The groundbreaking research, published in the August issue of Transportation Research Part C: Emerging Technologies, was led by led by Ali Hajbabaie Ph.D., assistant professor in the department of Civil and Environmental Engineering at Washington State University, and graduate student Rasool Mohebifard.
The computer model enables estimating the traffic needs for individual metering gates on city streets. The system is dynamic, meaning it is able to update the metering estimate based on increases or decreases in traffic.
Hajbabaie said researchers have developed solutions for city streets gridlock by determining how much traffic needed to be reduced overall in an urban grid, but there has been no way to determine how much of incoming traffic needed to be stopped at a given entry point.

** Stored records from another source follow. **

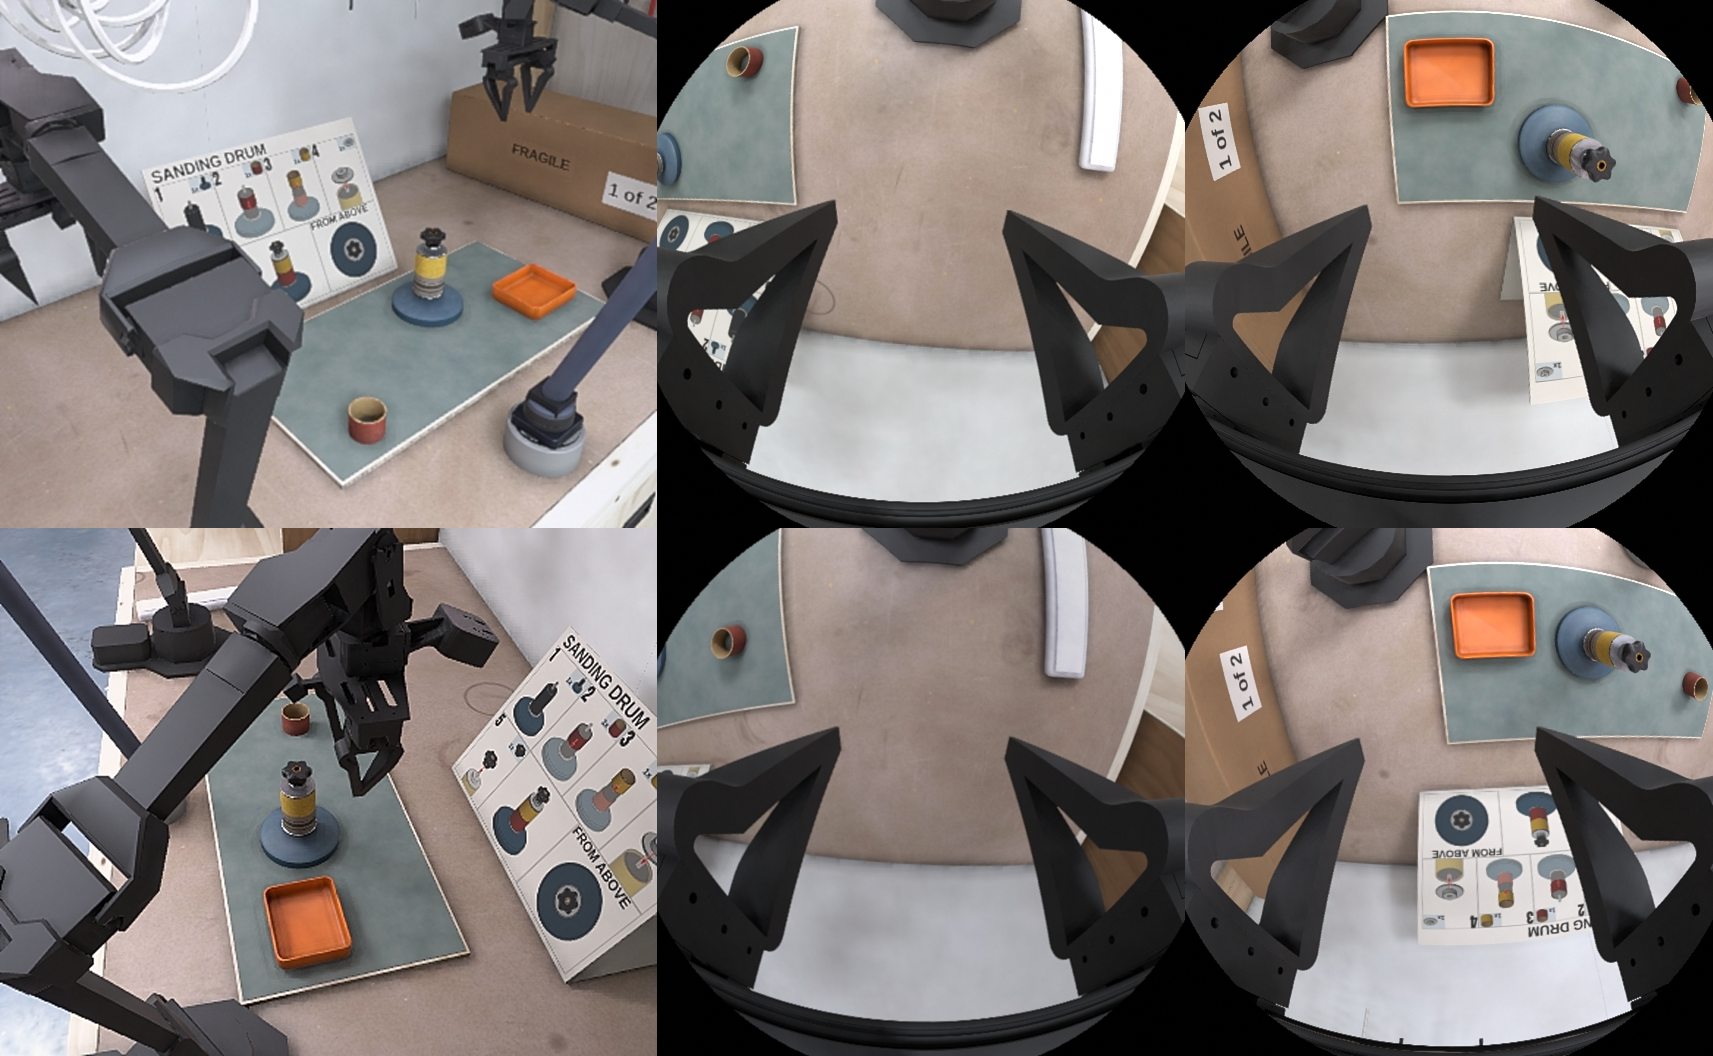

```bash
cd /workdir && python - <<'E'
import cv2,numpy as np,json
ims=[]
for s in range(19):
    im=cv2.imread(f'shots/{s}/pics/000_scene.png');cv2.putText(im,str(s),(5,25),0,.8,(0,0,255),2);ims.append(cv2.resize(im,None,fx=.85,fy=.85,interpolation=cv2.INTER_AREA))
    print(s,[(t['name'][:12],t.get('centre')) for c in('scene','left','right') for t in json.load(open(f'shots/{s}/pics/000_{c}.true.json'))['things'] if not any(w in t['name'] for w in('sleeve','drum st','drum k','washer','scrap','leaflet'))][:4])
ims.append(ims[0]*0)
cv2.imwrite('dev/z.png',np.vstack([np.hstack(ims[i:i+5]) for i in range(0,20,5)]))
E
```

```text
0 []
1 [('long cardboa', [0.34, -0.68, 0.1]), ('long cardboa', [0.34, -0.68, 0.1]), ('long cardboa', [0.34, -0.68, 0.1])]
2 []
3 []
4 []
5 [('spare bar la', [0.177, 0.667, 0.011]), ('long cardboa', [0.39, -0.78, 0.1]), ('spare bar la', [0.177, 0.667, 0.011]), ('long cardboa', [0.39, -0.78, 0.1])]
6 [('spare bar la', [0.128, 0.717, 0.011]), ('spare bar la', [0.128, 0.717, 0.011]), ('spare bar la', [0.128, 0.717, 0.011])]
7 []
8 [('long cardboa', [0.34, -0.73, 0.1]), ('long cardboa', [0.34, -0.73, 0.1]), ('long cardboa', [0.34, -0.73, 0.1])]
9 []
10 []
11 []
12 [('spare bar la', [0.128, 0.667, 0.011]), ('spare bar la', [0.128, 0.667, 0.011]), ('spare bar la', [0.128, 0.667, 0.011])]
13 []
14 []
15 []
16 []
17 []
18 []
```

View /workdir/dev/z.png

The WSU researchers used mathematical techniques to optimize traffic flow, finding the optimal percentage of incoming traffic that should be stopped at each gate. With optimization, researchers have to maximize or minimize quantities while satisfying some necessary conditions, explained Hajbabaie.
Traffic metering technology to regulate traffic flows has been around for years, perhaps most notably for regulating freeway entrances in congested areas.
In developing their system to better manage traffic on city streets, the professor and student aimed to maximize the number of vehicles passing through a street grid while making sure it is not oversaturated, causing gridlock.
“The idea is that at a certain traffic volume, we’re going to have gridlocks unless we can intelligently regulate flow of traffic into an urban street network,” said Hajbabaie.
The researchers, whose work was funded by a grant from the U.S. Department of Transportation, have tested their model using traffic simulations on a computer and calibrated it with real world traffic data.
Dr. Hajbabaie joined WSU in 2014. His research focuses on developing data driven methodologies to improve operations, safety, and sustainability of current and next-generation transportation systems.